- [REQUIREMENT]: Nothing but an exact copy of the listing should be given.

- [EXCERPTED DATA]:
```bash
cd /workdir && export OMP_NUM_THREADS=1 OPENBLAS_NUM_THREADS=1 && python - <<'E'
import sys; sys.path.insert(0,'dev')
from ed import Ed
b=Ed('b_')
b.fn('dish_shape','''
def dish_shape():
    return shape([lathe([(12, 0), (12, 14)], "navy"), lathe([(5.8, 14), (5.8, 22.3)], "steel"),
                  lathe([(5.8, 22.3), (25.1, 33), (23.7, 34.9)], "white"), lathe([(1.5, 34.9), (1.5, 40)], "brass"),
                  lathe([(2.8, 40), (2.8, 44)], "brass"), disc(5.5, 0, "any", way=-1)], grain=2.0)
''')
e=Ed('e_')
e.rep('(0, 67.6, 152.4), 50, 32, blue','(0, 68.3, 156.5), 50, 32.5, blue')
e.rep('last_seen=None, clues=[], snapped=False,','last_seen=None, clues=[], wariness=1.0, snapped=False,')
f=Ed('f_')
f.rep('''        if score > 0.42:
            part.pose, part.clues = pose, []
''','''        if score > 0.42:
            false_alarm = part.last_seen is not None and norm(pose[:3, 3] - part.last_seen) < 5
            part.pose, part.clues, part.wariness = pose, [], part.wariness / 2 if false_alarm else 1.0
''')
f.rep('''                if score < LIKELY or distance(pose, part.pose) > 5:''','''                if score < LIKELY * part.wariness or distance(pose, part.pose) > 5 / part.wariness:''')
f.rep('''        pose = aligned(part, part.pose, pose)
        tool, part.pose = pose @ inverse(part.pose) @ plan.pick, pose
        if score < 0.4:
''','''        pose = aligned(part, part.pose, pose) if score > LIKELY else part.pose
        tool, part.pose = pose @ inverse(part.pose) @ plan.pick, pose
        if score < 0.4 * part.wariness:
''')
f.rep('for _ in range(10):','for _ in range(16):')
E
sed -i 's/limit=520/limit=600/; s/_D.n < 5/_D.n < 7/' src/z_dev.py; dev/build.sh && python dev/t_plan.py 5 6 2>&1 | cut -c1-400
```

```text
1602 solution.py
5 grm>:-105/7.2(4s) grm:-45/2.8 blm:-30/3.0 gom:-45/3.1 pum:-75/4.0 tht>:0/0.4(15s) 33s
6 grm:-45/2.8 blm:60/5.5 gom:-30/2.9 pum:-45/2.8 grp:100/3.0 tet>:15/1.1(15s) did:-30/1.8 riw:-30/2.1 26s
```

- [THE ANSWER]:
```bash
cd /workdir && export OMP_NUM_THREADS=1 OPENBLAS_NUM_THREADS=1 && python - <<'E'
import sys; sys.path.insert(0,'dev')
from ed import Ed
b=Ed('b_')
b.fn('dish_shape','''
def dish_shape():
    return shape([lathe([(12, 0), (12, 14)], "navy"), lathe([(5.8, 14), (5.8, 22.3)], "steel"),
                  lathe([(5.8, 22.3), (25.1, 33), (23.7, 34.9)], "white"), lathe([(1.5, 34.9), (1.5, 40)], "brass"),
                  lathe([(2.8, 40), (2.8, 44)], "brass"), disc(5.5, 0, "any", way=-1)], grain=2.0)
''')
e=Ed('e_')
e.rep('(0, 67.6, 152.4), 50, 32, blue','(0, 68.3, 156.5), 50, 32.5, blue')
e.rep('last_seen=None, clues=[], snapped=False,','last_seen=None, clues=[], wariness=1.0, snapped=False,')
f=Ed('f_')
f.rep('''        if score > 0.42:
            part.pose, part.clues = pose, []
''','''        if score > 0.42:
            false_alarm = part.last_seen is not None and norm(pose[:3, 3] - part.last_seen) < 5
            part.pose, part.clues, part.wariness = pose, [], part.wariness / 2 if false_alarm else 1.0
''')
f.rep('''                if score < LIKELY or distance(pose, part.pose) > 5:''','''                if score < LIKELY * part.wariness or distance(pose, part.pose) > 5 / part.wariness:''')
f.rep('''        pose = aligned(part, part.pose, pose)
        tool, part.pose = pose @ inverse(part.pose) @ plan.pick, pose
        if score < 0.4:
''','''        pose = aligned(part, part.pose, pose) if score > LIKELY else part.pose
        tool, part.pose = pose @ inverse(part.pose) @ plan.pick, pose
        if score < 0.4 * part.wariness:
''')
f.rep('for _ in range(10):','for _ in range(16):')
E
sed -i 's/limit=520/limit=600/; s/_D.n < 5/_D.n < 7/' src/z_dev.py; dev/build.sh && python dev/t_plan.py 5 6 2>&1 | cut -c1-400
```

```text
1602 solution.py
5 grm>:-105/7.2(4s) grm:-45/2.8 blm:-30/3.0 gom:-45/3.1 pum:-75/4.0 tht>:0/0.4(15s) 33s
6 grm:-45/2.8 blm:60/5.5 gom:-30/2.9 pum:-45/2.8 grp:100/3.0 tet>:15/1.1(15s) did:-30/1.8 riw:-30/2.1 26s
```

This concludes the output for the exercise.